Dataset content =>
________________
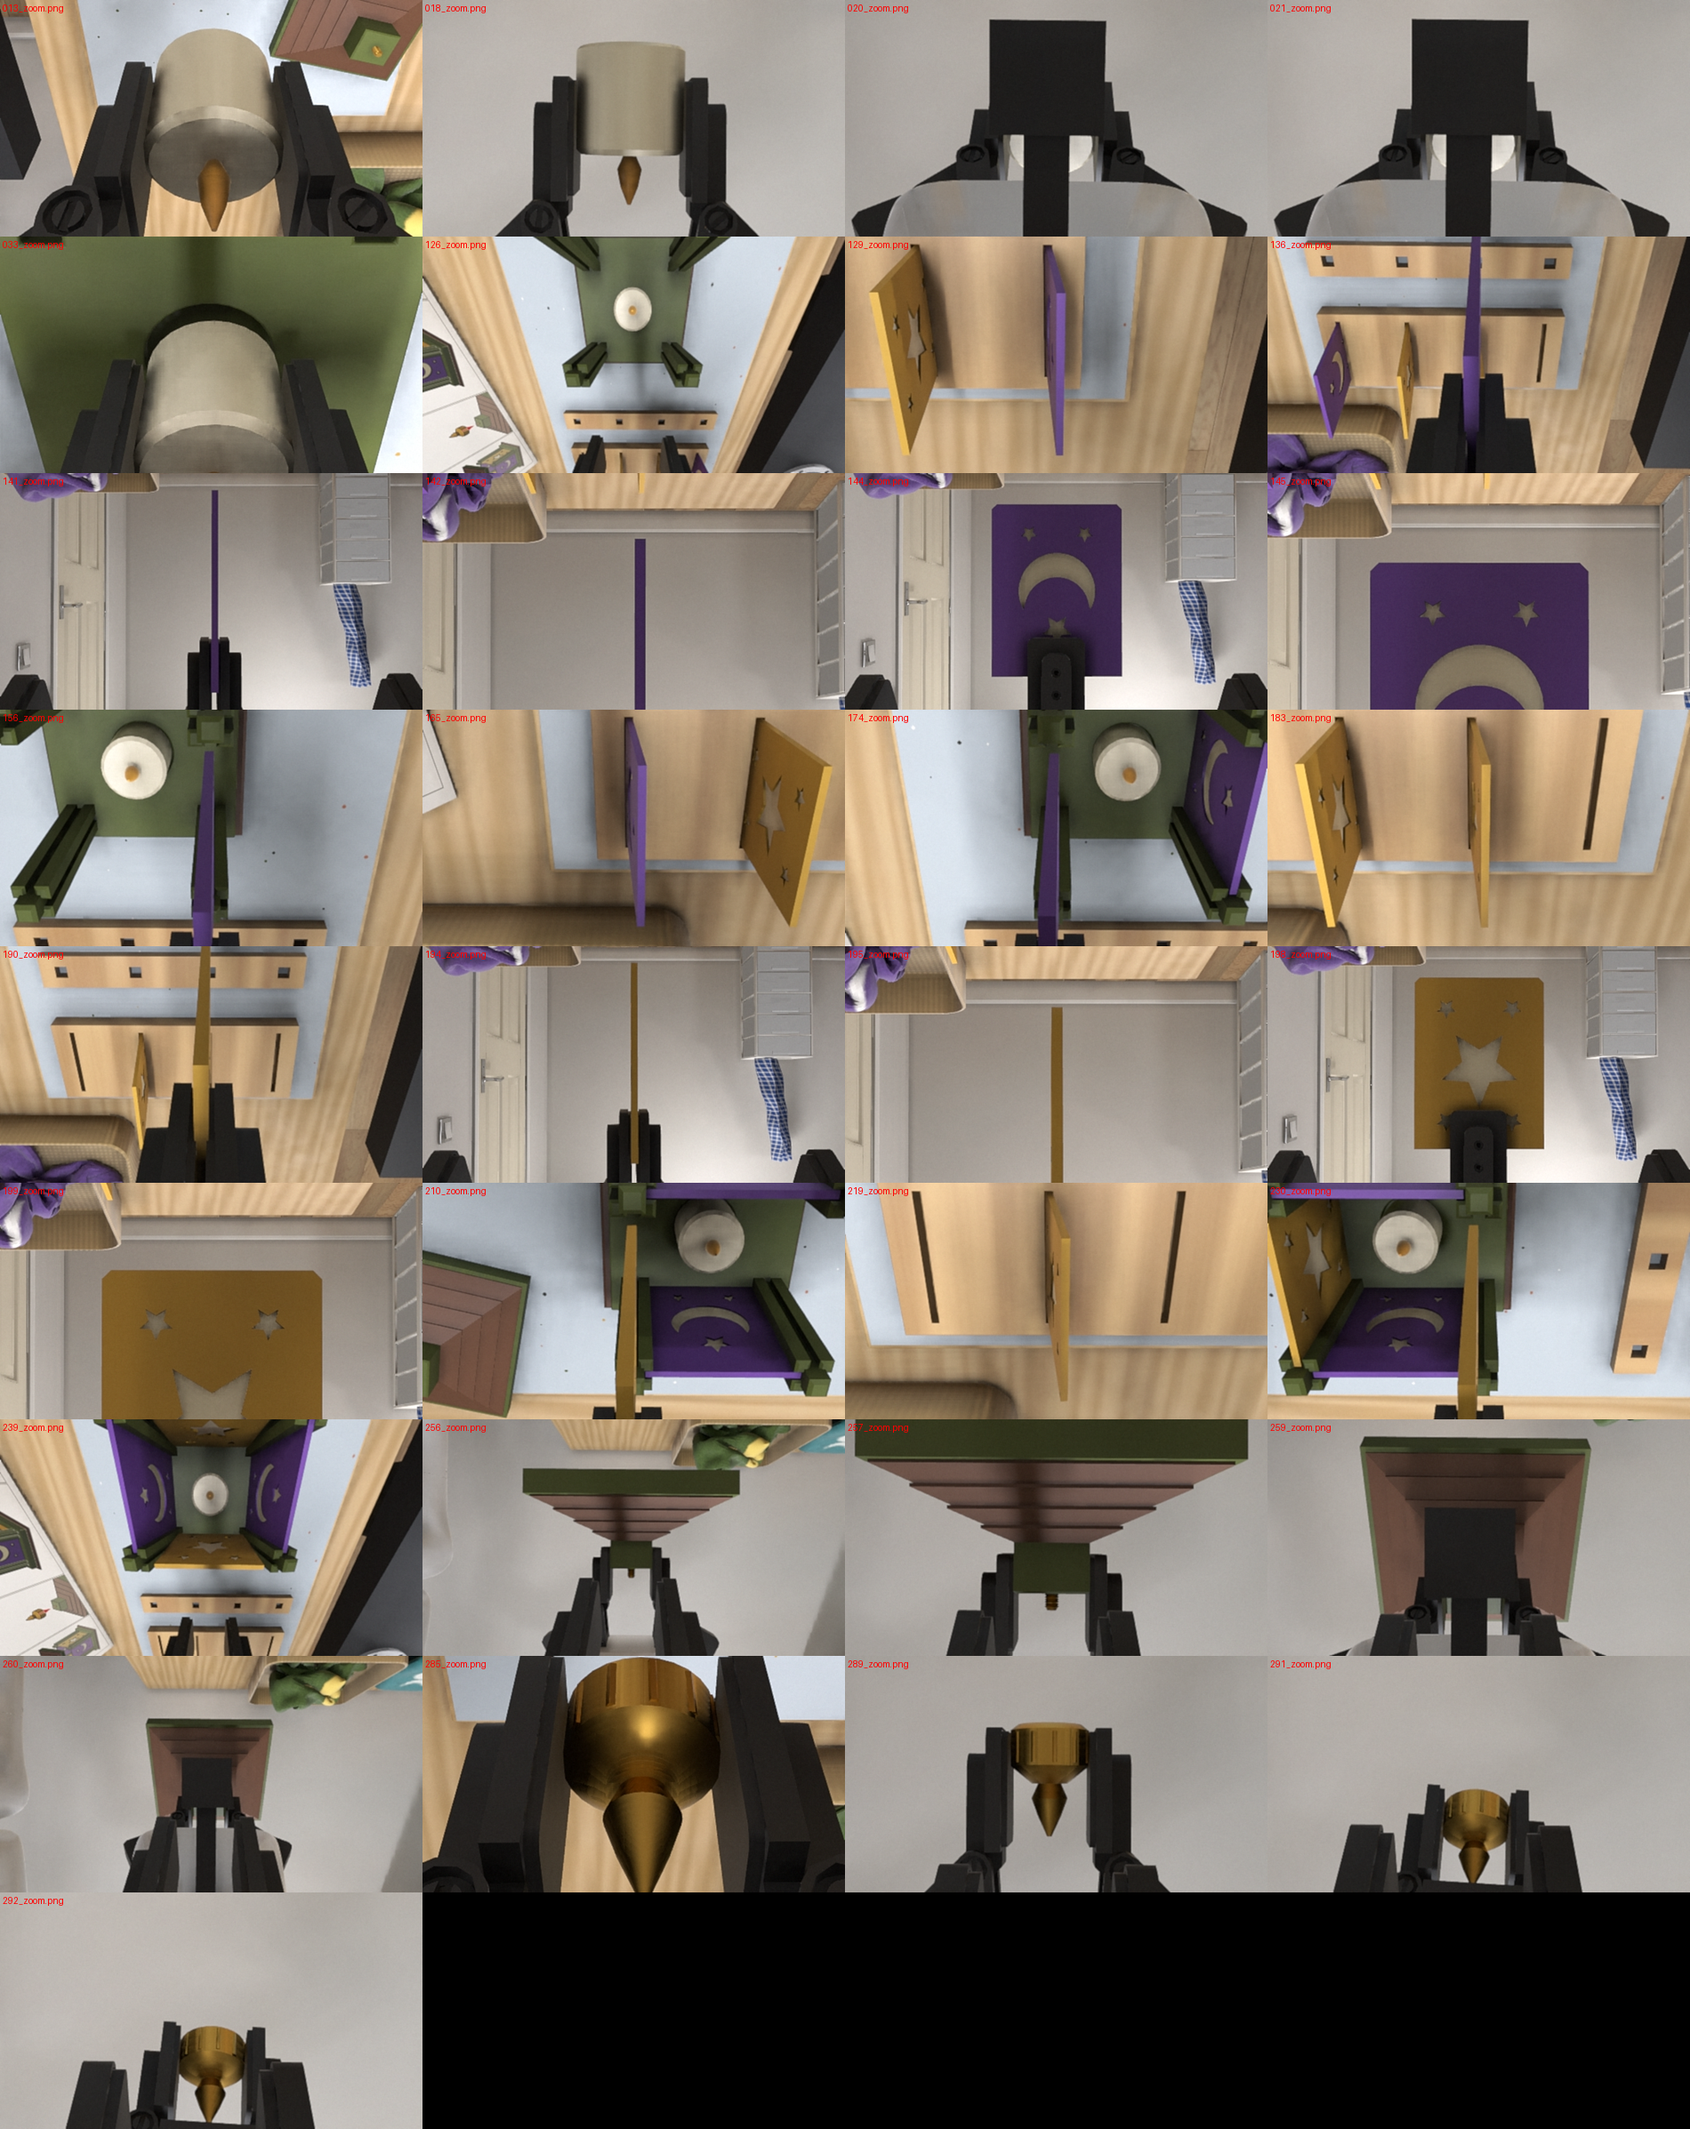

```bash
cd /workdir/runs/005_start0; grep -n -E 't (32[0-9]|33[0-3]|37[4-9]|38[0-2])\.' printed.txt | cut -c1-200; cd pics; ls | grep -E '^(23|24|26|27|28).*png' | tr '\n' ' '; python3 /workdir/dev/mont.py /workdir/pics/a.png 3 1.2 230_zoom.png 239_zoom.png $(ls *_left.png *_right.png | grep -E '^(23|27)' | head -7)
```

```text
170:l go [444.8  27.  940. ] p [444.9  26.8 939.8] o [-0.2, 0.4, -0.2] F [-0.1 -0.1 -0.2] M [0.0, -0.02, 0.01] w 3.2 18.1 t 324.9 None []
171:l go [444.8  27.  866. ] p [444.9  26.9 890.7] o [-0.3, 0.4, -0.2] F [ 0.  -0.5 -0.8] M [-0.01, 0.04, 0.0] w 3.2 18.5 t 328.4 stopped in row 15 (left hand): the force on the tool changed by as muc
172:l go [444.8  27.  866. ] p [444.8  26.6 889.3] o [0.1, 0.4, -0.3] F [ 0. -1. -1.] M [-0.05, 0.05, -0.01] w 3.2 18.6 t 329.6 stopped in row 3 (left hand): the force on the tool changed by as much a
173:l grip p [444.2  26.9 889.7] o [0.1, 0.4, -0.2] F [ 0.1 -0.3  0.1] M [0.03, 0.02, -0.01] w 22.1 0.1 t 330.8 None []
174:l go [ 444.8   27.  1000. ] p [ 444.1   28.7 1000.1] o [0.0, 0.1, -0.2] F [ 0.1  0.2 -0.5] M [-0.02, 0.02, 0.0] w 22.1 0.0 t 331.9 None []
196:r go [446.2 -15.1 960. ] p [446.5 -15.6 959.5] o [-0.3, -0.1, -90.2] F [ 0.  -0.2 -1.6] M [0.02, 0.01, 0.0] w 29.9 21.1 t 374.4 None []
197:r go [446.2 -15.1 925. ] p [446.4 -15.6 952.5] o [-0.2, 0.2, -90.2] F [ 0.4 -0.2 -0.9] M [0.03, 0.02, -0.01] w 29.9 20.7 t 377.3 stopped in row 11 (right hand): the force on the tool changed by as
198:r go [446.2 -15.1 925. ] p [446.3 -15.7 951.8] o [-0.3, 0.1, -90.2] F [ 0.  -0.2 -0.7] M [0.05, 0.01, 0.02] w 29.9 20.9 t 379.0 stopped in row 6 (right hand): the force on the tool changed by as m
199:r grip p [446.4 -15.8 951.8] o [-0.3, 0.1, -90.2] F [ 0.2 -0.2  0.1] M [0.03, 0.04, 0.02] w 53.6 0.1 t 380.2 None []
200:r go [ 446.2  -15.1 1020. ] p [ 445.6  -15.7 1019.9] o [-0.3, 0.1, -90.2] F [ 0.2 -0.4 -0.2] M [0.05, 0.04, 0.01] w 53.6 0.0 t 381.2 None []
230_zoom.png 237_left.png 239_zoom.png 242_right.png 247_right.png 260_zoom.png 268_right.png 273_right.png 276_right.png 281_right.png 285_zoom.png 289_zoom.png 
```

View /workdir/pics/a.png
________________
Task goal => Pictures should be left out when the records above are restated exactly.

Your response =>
```bash
cd /workdir/runs/005_start0; grep -n -E 't (32[0-9]|33[0-3]|37[4-9]|38[0-2])\.' printed.txt | cut -c1-200; cd pics; ls | grep -E '^(23|24|26|27|28).*png' | tr '\n' ' '; python3 /workdir/dev/mont.py /workdir/pics/a.png 3 1.2 230_zoom.png 239_zoom.png $(ls *_left.png *_right.png | grep -E '^(23|27)' | head -7)
```

```text
170:l go [444.8  27.  940. ] p [444.9  26.8 939.8] o [-0.2, 0.4, -0.2] F [-0.1 -0.1 -0.2] M [0.0, -0.02, 0.01] w 3.2 18.1 t 324.9 None []
171:l go [444.8  27.  866. ] p [444.9  26.9 890.7] o [-0.3, 0.4, -0.2] F [ 0.  -0.5 -0.8] M [-0.01, 0.04, 0.0] w 3.2 18.5 t 328.4 stopped in row 15 (left hand): the force on the tool changed by as muc
172:l go [444.8  27.  866. ] p [444.8  26.6 889.3] o [0.1, 0.4, -0.3] F [ 0. -1. -1.] M [-0.05, 0.05, -0.01] w 3.2 18.6 t 329.6 stopped in row 3 (left hand): the force on the tool changed by as much a
173:l grip p [444.2  26.9 889.7] o [0.1, 0.4, -0.2] F [ 0.1 -0.3  0.1] M [0.03, 0.02, -0.01] w 22.1 0.1 t 330.8 None []
174:l go [ 444.8   27.  1000. ] p [ 444.1   28.7 1000.1] o [0.0, 0.1, -0.2] F [ 0.1  0.2 -0.5] M [-0.02, 0.02, 0.0] w 22.1 0.0 t 331.9 None []
196:r go [446.2 -15.1 960. ] p [446.5 -15.6 959.5] o [-0.3, -0.1, -90.2] F [ 0.  -0.2 -1.6] M [0.02, 0.01, 0.0] w 29.9 21.1 t 374.4 None []
197:r go [446.2 -15.1 925. ] p [446.4 -15.6 952.5] o [-0.2, 0.2, -90.2] F [ 0.4 -0.2 -0.9] M [0.03, 0.02, -0.01] w 29.9 20.7 t 377.3 stopped in row 11 (right hand): the force on the tool changed by as
198:r go [446.2 -15.1 925. ] p [446.3 -15.7 951.8] o [-0.3, 0.1, -90.2] F [ 0.  -0.2 -0.7] M [0.05, 0.01, 0.02] w 29.9 20.9 t 379.0 stopped in row 6 (right hand): the force on the tool changed by as m
199:r grip p [446.4 -15.8 951.8] o [-0.3, 0.1, -90.2] F [ 0.2 -0.2  0.1] M [0.03, 0.04, 0.02] w 53.6 0.1 t 380.2 None []
200:r go [ 446.2  -15.1 1020. ] p [ 445.6  -15.7 1019.9] o [-0.3, 0.1, -90.2] F [ 0.2 -0.4 -0.2] M [0.05, 0.04, 0.01] w 53.6 0.0 t 381.2 None []
230_zoom.png 237_left.png 239_zoom.png 242_right.png 247_right.png 260_zoom.png 268_right.png 273_right.png 276_right.png 281_right.png 285_zoom.png 289_zoom.png 
```

View /workdir/pics/a.png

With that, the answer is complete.